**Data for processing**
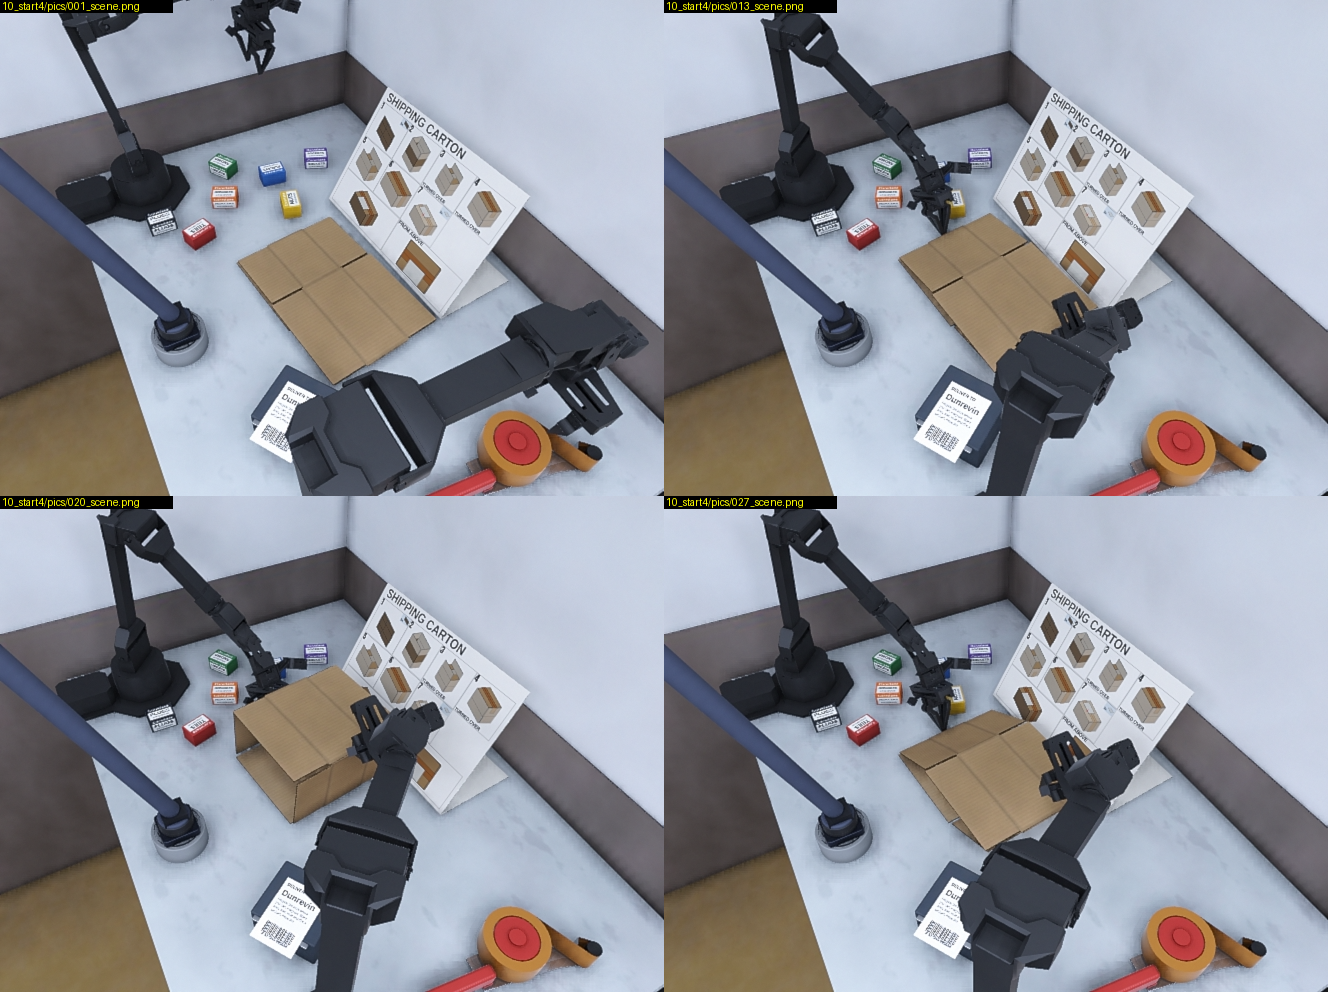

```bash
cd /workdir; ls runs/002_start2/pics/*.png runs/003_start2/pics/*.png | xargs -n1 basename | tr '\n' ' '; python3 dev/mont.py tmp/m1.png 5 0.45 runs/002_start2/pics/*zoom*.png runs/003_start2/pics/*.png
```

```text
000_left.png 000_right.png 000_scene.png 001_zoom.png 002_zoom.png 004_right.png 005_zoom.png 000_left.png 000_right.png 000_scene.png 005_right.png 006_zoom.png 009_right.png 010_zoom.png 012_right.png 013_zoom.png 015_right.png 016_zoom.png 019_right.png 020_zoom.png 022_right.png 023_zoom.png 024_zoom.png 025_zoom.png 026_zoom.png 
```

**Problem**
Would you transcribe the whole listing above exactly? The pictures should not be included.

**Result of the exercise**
```bash
cd /workdir; ls runs/002_start2/pics/*.png runs/003_start2/pics/*.png | xargs -n1 basename | tr '\n' ' '; python3 dev/mont.py tmp/m1.png 5 0.45 runs/002_start2/pics/*zoom*.png runs/003_start2/pics/*.png
```

```text
000_left.png 000_right.png 000_scene.png 001_zoom.png 002_zoom.png 004_right.png 005_zoom.png 000_left.png 000_right.png 000_scene.png 005_right.png 006_zoom.png 009_right.png 010_zoom.png 012_right.png 013_zoom.png 015_right.png 016_zoom.png 019_right.png 020_zoom.png 022_right.png 023_zoom.png 024_zoom.png 025_zoom.png 026_zoom.png 
```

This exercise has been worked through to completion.